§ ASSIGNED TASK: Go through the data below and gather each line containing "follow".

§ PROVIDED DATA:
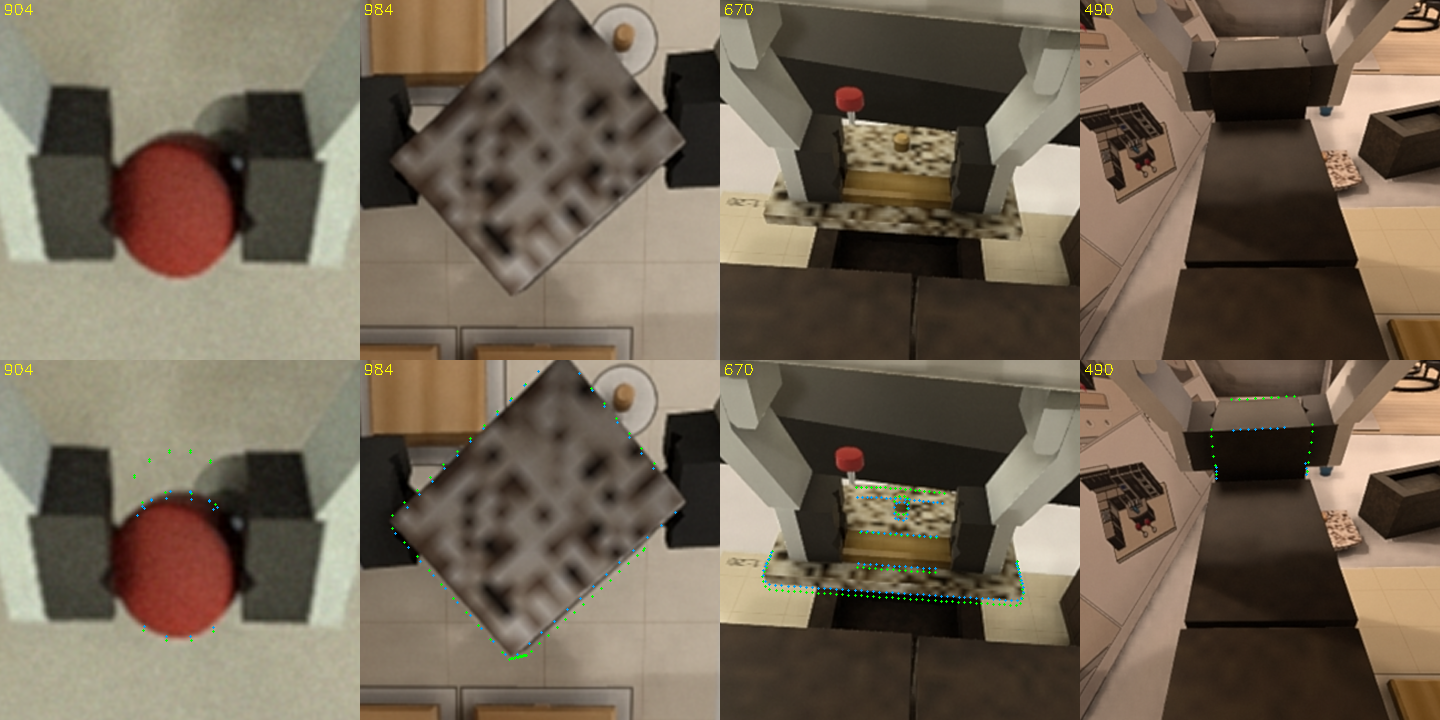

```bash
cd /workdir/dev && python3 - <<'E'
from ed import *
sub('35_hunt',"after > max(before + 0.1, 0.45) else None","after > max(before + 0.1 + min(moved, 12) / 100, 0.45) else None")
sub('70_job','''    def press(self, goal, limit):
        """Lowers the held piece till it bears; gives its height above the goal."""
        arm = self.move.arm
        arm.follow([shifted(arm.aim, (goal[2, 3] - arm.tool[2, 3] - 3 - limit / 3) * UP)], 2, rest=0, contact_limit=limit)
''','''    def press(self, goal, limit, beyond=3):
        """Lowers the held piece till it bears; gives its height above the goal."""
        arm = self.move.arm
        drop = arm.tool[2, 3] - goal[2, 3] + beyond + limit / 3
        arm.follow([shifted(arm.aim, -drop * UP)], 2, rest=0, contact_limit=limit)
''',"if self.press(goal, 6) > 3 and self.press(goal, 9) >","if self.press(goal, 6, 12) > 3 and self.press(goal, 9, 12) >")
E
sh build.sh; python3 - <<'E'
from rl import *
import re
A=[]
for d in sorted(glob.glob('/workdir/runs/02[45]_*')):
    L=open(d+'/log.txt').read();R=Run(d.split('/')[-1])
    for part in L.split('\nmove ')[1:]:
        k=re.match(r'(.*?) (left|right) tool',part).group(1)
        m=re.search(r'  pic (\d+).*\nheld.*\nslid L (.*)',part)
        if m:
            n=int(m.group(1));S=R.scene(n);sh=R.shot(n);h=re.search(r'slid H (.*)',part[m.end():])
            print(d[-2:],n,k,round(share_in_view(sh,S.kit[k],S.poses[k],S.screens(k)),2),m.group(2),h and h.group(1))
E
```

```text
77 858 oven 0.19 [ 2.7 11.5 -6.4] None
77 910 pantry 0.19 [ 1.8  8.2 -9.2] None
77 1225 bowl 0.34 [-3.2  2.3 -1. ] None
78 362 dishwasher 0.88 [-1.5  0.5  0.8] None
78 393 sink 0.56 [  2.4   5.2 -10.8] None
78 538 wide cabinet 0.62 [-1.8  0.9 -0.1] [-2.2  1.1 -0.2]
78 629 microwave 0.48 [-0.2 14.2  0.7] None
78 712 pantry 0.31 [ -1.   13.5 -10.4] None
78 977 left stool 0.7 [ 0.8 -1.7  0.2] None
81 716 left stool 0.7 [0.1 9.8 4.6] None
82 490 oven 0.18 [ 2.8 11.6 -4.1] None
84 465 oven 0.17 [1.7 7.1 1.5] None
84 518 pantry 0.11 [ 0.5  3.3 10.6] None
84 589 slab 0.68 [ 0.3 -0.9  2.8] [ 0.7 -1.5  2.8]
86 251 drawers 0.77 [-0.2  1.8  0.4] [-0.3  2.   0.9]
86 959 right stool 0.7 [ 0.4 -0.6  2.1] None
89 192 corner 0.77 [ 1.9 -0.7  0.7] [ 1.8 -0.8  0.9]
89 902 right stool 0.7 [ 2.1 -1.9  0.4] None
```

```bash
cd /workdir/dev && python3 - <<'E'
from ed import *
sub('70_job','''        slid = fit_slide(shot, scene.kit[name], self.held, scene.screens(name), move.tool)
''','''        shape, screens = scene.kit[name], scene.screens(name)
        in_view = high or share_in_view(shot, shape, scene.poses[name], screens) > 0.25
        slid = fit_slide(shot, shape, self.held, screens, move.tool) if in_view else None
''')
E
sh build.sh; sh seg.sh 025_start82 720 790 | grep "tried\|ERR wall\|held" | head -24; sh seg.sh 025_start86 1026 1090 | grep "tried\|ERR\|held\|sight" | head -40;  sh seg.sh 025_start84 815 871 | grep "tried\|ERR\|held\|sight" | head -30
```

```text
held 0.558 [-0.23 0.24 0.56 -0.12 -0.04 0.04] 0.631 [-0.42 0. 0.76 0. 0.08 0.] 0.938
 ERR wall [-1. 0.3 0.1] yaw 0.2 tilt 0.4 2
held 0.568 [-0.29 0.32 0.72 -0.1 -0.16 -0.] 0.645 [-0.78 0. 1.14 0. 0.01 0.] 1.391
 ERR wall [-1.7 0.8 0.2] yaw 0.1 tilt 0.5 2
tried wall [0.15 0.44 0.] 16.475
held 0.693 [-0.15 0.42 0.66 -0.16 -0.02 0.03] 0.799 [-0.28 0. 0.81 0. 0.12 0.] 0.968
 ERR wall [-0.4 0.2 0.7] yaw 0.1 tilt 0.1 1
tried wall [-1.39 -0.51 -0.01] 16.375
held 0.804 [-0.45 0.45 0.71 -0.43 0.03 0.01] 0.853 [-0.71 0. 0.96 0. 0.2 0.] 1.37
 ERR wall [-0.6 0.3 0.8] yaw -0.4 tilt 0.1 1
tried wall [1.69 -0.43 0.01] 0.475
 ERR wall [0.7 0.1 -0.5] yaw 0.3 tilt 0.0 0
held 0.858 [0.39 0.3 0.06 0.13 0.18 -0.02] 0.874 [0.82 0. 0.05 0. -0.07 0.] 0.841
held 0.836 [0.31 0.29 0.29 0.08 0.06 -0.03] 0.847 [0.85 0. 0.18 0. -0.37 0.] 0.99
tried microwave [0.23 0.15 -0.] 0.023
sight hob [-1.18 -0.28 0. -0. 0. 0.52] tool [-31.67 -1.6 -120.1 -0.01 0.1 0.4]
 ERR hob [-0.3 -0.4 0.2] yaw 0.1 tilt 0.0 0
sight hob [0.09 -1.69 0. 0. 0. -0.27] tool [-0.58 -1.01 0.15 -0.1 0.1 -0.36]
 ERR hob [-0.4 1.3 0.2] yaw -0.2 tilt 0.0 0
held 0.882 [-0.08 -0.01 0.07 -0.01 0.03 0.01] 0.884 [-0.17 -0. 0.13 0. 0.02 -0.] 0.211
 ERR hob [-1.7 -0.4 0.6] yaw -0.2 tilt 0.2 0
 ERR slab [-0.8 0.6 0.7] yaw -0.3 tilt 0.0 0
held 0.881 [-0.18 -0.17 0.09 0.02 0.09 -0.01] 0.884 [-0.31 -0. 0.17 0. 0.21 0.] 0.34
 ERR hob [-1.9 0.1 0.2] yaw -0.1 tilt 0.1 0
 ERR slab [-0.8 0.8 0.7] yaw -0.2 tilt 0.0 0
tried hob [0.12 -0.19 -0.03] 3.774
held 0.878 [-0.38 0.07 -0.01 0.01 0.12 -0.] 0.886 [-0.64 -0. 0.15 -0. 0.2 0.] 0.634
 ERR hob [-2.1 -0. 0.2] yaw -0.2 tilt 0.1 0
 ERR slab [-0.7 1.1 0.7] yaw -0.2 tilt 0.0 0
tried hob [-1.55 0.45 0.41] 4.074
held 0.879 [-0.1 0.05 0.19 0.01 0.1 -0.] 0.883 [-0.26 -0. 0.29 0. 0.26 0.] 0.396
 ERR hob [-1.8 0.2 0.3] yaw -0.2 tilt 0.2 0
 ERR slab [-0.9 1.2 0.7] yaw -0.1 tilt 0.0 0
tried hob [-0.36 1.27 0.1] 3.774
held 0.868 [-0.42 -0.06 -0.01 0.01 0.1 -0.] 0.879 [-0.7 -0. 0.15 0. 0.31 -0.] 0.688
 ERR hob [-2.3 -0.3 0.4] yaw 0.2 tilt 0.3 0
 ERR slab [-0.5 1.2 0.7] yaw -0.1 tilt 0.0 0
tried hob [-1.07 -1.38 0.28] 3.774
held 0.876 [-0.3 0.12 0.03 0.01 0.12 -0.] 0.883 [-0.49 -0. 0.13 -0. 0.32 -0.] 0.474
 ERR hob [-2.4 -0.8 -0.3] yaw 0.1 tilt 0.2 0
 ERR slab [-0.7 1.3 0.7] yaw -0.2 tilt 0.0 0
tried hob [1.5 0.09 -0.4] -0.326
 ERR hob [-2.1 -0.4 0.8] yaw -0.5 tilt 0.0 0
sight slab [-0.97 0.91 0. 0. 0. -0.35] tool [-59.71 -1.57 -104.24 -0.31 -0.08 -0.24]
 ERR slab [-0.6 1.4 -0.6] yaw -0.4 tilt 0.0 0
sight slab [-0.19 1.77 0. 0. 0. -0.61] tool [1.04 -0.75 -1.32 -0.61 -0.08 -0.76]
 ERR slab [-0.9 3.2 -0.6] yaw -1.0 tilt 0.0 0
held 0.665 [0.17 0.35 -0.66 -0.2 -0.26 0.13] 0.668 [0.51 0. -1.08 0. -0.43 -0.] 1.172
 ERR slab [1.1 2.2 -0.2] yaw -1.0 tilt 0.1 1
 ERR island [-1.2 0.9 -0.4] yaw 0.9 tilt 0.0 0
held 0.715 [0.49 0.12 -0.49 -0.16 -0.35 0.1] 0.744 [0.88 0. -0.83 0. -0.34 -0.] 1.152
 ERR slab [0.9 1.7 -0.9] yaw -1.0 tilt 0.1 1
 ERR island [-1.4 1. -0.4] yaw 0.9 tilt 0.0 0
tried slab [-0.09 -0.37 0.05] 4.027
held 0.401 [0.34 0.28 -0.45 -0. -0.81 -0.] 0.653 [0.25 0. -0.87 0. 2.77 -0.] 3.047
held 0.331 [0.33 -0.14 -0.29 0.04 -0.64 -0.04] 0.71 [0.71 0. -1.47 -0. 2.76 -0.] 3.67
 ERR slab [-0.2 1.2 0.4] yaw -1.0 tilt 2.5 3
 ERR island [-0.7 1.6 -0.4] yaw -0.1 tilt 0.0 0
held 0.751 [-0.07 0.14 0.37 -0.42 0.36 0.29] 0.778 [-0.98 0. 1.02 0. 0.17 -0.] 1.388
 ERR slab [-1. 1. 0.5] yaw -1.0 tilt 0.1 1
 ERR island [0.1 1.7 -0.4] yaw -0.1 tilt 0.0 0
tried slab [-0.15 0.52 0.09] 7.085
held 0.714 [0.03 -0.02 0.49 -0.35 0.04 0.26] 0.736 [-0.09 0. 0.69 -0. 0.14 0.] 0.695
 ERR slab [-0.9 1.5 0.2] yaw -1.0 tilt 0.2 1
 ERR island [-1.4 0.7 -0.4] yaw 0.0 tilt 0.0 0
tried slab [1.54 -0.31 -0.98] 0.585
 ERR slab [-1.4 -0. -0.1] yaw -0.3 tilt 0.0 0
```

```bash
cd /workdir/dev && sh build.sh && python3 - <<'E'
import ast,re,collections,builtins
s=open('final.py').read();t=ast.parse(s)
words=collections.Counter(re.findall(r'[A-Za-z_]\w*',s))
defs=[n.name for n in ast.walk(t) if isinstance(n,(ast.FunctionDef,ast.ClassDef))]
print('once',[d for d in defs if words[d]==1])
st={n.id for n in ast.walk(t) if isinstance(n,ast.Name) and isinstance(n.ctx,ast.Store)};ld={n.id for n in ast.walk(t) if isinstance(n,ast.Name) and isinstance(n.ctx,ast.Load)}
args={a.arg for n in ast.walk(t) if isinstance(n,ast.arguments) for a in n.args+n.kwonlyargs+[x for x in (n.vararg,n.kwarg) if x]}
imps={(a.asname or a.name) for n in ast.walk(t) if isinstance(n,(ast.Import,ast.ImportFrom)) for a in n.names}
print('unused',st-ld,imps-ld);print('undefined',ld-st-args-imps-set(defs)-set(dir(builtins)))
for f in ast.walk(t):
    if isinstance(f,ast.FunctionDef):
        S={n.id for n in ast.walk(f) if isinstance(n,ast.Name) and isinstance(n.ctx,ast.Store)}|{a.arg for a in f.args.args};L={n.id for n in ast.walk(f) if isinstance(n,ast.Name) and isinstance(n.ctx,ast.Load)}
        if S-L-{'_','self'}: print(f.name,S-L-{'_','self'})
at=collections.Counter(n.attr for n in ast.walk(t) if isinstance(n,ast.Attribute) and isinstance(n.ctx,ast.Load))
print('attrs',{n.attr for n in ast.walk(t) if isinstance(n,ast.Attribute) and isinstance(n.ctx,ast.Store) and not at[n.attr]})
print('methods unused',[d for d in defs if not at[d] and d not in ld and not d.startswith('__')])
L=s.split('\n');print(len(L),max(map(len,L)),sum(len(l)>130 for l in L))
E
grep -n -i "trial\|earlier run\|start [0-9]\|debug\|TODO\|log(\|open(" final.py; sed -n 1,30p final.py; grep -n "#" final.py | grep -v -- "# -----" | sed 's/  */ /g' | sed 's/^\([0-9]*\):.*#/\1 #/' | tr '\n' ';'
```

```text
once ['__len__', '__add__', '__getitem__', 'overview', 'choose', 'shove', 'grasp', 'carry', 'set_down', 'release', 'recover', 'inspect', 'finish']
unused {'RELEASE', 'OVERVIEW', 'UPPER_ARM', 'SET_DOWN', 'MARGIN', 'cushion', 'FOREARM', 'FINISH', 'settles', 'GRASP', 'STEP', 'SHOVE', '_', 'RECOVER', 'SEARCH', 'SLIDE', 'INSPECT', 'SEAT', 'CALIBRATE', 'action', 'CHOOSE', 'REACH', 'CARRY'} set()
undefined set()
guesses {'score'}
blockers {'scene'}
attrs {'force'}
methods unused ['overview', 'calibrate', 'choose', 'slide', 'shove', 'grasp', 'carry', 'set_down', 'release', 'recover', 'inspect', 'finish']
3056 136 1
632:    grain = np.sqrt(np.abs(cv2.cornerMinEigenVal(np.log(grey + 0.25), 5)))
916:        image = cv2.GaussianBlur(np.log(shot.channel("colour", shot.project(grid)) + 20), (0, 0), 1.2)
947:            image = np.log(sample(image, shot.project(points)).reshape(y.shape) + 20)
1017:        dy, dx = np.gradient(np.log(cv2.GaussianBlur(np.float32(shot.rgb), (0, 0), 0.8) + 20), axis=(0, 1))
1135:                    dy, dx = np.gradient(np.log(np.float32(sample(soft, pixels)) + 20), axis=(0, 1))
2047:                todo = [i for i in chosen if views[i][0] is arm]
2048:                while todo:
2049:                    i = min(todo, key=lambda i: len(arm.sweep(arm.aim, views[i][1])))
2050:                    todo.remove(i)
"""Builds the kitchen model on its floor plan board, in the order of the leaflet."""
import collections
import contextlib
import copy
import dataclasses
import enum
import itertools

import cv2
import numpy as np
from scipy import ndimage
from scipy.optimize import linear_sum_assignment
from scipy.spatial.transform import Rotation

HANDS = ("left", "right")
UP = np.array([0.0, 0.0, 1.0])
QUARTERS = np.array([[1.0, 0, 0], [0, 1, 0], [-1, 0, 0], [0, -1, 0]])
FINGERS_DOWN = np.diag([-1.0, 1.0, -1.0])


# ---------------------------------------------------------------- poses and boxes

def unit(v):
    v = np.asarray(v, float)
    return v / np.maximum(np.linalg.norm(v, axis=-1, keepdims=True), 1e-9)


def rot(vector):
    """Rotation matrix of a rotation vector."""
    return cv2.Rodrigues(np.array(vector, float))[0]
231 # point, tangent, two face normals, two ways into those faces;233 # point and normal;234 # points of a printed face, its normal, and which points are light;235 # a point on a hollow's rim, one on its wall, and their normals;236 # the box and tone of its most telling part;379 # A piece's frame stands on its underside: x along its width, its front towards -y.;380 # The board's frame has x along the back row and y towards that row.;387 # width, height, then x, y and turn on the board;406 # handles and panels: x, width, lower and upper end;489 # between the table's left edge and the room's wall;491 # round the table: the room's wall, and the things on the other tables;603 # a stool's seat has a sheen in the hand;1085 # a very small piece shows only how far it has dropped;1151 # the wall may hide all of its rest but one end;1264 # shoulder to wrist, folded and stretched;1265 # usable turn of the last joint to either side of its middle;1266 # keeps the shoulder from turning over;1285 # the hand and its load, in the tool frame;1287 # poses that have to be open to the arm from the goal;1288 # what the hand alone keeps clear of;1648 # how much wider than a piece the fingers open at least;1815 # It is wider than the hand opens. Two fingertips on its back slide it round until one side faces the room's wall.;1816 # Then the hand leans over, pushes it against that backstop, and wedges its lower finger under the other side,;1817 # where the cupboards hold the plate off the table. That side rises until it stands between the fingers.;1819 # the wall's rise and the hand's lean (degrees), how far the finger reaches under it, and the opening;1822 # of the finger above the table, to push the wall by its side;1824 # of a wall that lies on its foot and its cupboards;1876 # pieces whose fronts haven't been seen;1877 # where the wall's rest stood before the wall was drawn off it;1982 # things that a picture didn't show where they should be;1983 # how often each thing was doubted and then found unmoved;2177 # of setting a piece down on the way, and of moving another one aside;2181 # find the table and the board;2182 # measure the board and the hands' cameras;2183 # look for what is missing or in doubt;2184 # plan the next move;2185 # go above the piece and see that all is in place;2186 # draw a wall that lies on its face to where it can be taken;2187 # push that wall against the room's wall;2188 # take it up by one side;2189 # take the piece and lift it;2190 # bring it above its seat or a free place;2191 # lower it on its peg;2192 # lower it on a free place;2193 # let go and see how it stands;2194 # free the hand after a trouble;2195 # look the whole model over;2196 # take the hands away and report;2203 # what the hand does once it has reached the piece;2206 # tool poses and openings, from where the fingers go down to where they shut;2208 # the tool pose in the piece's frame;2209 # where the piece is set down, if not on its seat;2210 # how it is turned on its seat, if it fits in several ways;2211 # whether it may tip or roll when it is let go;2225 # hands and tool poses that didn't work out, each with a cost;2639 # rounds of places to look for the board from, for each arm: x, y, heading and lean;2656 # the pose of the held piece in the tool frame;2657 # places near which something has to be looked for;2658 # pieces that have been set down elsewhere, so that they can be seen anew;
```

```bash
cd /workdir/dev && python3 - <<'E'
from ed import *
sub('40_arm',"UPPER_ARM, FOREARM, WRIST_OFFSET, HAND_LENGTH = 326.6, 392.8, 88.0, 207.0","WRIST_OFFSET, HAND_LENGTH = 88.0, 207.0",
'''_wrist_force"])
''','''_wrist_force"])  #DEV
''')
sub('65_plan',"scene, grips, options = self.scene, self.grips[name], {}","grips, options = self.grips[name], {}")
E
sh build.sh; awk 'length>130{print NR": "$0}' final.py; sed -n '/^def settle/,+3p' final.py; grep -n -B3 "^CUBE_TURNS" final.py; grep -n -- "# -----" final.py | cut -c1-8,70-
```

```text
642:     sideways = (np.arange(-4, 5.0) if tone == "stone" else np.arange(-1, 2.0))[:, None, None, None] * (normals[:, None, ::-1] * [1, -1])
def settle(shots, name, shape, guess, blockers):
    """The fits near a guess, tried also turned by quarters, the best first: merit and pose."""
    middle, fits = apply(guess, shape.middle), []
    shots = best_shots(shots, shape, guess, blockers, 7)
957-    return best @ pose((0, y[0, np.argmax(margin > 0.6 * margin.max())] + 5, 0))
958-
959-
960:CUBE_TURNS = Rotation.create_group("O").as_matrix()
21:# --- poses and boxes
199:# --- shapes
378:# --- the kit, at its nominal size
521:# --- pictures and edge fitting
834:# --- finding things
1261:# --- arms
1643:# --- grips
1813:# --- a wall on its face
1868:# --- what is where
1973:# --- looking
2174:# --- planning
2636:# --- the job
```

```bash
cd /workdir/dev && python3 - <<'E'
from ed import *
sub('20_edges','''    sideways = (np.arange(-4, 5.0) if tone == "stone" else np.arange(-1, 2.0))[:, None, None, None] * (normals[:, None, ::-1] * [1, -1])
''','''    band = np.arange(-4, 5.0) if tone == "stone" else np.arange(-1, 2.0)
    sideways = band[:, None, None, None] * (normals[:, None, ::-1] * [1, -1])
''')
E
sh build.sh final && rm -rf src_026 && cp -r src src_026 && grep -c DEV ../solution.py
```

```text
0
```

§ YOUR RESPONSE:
        arm.follow([shifted(arm.aim, (goal[2, 3] - arm.tool[2, 3] - 3 - limit / 3) * UP)], 2, rest=0, contact_limit=limit)
        arm.follow([shifted(arm.aim, -drop * UP)], 2, rest=0, contact_limit=limit)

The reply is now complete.